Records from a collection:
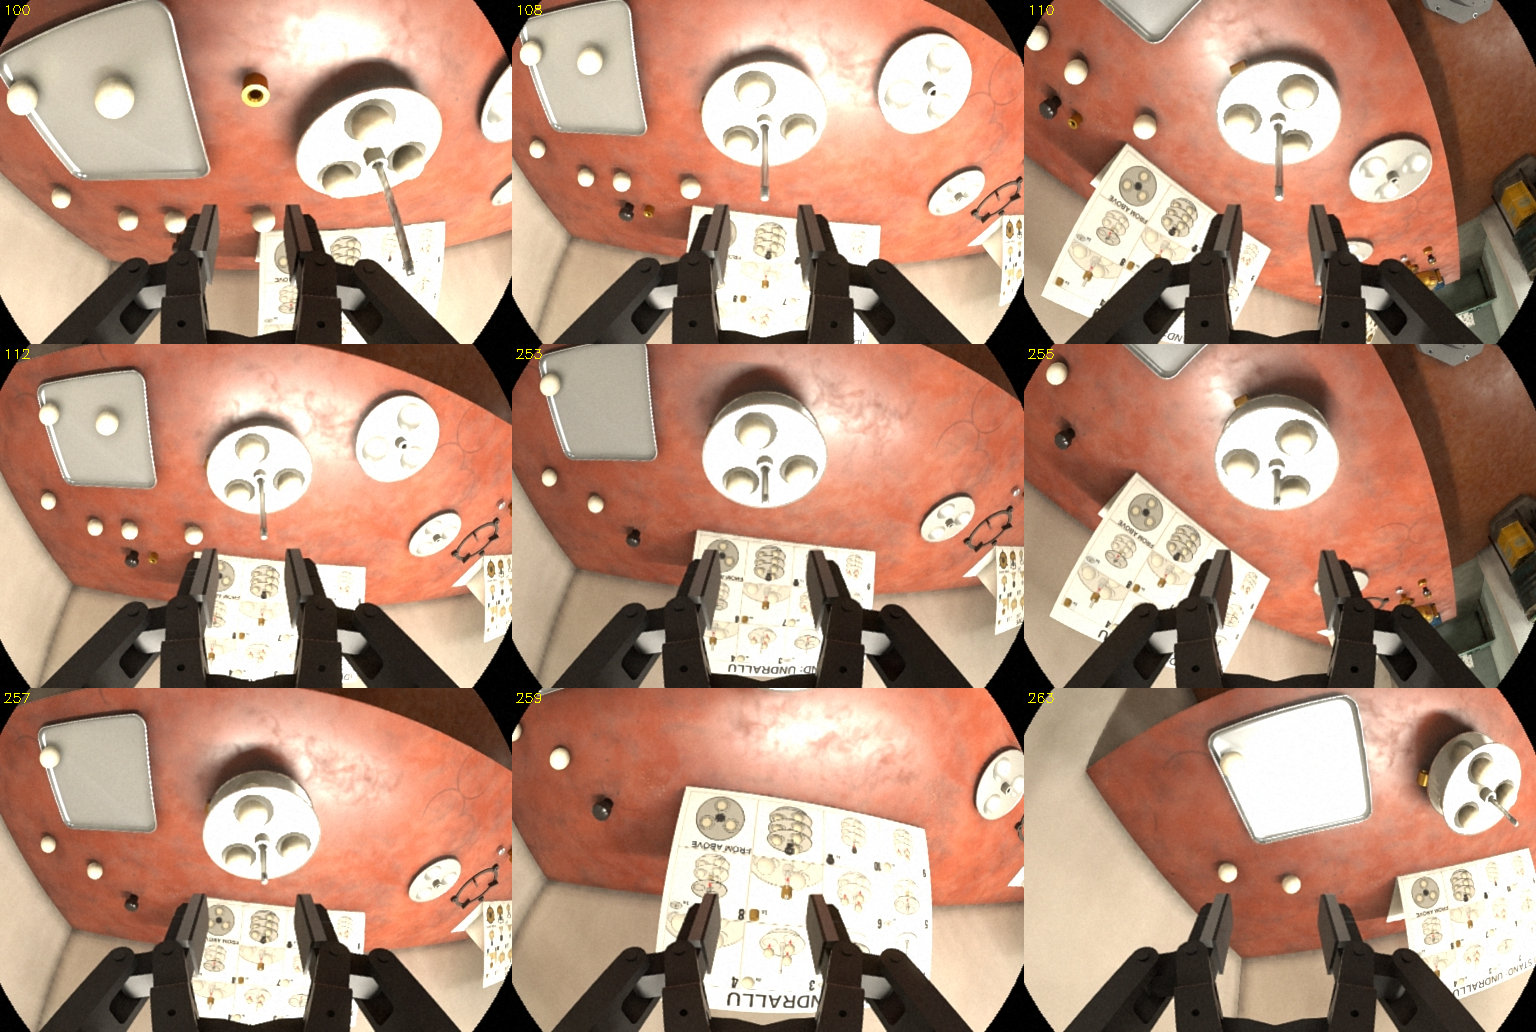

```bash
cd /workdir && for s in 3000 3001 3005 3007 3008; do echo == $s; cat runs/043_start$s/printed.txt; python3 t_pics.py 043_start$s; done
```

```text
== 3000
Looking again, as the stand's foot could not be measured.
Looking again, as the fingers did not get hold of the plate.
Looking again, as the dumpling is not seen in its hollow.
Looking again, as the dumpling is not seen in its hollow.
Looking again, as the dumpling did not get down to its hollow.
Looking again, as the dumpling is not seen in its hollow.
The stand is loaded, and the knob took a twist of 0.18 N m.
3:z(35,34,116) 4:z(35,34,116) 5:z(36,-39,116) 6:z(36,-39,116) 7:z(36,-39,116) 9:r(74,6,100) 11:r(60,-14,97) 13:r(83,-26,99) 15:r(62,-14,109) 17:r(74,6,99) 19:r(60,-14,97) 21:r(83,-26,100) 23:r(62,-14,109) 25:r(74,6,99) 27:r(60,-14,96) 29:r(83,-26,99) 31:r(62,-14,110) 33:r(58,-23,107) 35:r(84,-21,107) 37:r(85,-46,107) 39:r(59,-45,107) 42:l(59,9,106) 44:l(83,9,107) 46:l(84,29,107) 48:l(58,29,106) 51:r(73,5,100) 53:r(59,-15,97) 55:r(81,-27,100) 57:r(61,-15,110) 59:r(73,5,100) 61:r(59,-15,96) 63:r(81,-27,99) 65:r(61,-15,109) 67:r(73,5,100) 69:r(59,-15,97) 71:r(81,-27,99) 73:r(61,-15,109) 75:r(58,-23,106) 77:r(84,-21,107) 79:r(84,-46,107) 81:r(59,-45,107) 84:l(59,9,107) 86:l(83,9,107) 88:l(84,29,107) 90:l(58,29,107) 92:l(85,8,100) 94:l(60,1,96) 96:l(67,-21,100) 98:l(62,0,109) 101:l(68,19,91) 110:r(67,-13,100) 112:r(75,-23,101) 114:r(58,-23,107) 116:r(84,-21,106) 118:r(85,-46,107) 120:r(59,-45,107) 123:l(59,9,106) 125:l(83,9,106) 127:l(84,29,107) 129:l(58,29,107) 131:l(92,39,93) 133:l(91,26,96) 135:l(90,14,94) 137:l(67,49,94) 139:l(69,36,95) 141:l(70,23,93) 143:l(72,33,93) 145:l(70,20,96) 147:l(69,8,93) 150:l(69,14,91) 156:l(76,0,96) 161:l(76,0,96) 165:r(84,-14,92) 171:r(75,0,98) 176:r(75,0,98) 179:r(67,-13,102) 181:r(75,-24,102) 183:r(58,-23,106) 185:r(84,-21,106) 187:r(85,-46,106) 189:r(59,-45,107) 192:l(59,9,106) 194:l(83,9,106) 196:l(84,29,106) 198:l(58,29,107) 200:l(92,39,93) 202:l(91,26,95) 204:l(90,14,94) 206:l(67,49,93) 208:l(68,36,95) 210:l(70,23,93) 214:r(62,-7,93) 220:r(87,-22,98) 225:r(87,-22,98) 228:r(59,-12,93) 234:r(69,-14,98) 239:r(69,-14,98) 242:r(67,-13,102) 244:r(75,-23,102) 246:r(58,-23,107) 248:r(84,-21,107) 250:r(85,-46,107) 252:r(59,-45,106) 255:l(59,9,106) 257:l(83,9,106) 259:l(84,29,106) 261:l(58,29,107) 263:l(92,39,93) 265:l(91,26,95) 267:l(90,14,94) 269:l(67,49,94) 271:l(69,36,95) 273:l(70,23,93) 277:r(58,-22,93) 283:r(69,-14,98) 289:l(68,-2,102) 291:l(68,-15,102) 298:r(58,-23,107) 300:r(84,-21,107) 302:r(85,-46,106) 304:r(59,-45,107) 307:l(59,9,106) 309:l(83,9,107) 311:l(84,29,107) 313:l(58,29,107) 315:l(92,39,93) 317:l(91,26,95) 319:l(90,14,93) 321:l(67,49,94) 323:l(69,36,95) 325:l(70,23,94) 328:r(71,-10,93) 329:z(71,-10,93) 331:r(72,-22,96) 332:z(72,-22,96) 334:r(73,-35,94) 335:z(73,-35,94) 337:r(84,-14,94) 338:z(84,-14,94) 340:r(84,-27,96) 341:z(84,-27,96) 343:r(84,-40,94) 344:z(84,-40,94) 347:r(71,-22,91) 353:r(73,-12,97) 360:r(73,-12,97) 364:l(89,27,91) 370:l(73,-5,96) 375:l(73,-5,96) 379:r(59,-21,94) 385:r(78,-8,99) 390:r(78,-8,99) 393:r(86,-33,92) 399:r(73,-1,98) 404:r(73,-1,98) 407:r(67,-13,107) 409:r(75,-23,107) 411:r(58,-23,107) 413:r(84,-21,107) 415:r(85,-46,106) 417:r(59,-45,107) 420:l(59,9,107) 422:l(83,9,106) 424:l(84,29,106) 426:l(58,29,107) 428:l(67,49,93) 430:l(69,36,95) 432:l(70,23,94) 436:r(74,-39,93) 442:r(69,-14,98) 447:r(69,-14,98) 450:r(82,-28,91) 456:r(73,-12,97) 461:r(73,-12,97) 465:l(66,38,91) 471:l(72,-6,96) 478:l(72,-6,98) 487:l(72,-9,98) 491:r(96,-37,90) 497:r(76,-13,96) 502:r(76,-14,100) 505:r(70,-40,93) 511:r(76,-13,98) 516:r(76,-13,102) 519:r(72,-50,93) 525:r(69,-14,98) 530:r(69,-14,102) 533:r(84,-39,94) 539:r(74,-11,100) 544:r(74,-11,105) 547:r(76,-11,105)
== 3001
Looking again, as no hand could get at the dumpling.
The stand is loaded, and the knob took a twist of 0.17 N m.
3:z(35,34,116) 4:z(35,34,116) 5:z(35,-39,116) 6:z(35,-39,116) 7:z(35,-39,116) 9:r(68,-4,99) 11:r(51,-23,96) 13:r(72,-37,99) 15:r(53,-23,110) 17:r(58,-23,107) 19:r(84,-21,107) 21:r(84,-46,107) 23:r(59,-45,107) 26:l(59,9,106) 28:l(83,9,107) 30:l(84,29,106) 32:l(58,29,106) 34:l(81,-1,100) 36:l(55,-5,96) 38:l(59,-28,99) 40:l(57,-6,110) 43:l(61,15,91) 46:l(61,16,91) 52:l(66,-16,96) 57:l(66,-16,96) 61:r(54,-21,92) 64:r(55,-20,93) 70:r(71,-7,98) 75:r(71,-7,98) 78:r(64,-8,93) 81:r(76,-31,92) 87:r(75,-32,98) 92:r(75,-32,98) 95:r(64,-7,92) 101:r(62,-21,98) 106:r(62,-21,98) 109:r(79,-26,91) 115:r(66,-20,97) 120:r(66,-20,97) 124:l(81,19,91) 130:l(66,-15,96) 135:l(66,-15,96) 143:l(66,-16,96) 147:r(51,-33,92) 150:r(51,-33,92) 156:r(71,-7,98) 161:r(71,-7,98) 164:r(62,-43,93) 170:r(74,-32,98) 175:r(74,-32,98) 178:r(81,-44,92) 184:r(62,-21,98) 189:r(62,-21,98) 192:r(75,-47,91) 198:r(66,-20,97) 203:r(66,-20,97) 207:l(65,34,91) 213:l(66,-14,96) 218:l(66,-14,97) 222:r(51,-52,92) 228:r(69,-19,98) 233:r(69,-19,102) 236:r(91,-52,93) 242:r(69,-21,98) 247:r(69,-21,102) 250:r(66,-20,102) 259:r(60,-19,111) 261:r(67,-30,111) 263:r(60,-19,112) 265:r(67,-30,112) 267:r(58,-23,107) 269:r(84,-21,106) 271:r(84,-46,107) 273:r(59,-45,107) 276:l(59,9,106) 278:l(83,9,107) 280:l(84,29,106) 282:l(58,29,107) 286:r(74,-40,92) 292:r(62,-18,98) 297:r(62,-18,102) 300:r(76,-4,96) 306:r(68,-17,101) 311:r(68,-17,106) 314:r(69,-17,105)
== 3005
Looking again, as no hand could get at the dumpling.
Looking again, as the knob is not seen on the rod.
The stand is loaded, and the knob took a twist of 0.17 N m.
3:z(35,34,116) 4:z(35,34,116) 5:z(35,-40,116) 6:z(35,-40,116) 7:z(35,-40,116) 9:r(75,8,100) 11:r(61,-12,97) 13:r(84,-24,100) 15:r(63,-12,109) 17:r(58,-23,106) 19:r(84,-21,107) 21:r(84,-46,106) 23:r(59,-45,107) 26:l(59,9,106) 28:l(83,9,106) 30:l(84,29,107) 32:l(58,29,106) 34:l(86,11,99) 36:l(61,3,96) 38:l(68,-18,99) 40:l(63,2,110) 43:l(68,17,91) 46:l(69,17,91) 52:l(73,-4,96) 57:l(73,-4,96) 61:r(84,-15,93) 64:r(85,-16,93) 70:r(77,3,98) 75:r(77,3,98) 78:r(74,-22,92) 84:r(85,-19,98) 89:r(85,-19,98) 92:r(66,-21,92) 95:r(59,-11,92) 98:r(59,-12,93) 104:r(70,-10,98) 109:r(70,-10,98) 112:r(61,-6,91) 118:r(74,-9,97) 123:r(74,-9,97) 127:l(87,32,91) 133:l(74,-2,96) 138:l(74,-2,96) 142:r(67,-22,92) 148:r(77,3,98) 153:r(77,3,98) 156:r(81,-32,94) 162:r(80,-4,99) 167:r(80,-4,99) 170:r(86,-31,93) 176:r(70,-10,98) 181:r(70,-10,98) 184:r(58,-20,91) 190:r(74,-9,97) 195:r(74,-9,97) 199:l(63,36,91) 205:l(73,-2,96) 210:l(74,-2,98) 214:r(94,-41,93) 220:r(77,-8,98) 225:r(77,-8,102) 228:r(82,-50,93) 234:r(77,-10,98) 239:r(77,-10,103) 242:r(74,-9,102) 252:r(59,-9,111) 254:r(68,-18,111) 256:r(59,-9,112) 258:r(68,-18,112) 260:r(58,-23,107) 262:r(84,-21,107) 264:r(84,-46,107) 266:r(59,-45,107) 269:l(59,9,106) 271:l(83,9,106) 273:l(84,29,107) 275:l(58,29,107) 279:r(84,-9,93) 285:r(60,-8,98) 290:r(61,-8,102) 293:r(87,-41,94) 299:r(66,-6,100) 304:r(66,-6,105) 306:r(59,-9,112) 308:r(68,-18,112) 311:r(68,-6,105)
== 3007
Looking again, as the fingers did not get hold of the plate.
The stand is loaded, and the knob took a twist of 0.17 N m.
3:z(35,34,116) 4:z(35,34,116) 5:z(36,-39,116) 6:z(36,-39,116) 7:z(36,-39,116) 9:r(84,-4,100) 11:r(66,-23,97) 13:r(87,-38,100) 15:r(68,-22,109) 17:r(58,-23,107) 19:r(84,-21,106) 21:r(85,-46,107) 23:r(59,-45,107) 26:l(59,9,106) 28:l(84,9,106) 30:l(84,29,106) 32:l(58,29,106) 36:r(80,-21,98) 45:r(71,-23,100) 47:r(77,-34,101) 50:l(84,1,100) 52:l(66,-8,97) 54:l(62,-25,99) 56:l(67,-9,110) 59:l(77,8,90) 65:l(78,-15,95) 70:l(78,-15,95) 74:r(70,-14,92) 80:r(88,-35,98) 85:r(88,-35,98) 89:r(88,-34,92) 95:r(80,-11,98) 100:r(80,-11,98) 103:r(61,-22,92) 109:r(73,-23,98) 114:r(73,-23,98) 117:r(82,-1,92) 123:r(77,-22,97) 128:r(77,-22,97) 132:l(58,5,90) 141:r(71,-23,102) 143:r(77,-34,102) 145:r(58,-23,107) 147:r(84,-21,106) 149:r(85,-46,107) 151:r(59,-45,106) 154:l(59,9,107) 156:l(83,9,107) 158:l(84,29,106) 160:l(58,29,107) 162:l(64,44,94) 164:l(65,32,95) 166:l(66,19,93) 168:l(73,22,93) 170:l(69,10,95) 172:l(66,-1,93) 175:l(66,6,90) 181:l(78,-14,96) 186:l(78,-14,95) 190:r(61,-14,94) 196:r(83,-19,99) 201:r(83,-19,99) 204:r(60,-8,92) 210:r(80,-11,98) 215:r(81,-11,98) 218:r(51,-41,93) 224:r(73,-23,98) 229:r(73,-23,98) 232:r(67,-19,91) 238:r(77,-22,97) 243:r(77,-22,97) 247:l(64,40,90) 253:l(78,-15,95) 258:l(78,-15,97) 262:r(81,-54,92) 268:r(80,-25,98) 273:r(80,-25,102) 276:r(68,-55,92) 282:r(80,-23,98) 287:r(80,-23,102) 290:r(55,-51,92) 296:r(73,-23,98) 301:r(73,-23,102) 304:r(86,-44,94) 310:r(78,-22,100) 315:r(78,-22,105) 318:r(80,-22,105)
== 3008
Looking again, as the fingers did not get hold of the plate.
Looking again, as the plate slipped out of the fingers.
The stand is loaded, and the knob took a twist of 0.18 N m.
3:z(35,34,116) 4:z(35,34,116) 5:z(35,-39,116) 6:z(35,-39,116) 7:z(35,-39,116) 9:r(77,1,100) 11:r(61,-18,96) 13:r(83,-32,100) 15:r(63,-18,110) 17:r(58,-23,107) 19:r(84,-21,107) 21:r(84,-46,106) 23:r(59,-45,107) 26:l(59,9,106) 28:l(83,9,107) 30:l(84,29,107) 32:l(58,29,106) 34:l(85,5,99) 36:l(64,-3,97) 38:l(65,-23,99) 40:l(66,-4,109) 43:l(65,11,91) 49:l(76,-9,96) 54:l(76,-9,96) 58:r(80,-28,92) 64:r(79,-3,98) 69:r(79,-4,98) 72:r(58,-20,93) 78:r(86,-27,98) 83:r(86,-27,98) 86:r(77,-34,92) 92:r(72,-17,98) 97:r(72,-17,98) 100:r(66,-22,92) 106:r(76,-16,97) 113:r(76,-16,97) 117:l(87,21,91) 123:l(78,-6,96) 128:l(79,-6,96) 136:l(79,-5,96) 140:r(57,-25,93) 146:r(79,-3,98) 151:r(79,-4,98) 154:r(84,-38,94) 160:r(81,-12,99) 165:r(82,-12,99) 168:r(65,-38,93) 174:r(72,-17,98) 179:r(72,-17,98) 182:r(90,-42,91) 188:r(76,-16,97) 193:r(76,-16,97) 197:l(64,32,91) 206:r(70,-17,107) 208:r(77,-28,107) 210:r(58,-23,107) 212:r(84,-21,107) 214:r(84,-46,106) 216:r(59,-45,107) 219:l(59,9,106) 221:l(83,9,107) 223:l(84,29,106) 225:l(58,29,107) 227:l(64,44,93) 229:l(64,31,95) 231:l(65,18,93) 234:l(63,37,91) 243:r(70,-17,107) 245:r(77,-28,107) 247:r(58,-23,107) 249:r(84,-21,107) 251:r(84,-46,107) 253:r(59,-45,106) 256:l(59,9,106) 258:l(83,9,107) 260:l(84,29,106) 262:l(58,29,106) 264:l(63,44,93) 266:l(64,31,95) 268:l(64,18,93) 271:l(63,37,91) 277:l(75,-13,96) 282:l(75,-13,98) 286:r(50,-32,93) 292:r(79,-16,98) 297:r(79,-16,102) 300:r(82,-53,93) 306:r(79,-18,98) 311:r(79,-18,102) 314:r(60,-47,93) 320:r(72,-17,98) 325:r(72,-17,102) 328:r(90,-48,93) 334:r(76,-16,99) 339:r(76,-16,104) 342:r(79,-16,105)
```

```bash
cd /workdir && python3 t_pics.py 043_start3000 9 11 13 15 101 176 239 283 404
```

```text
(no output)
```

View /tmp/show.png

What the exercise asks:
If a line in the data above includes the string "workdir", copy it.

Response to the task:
cd /workdir && for s in 3000 3001 3005 3007 3008; do echo == $s; cat runs/043_start$s/printed.txt; python3 t_pics.py 043_start$s; done
cd /workdir && python3 t_pics.py 043_start3000 9 11 13 15 101 176 239 283 404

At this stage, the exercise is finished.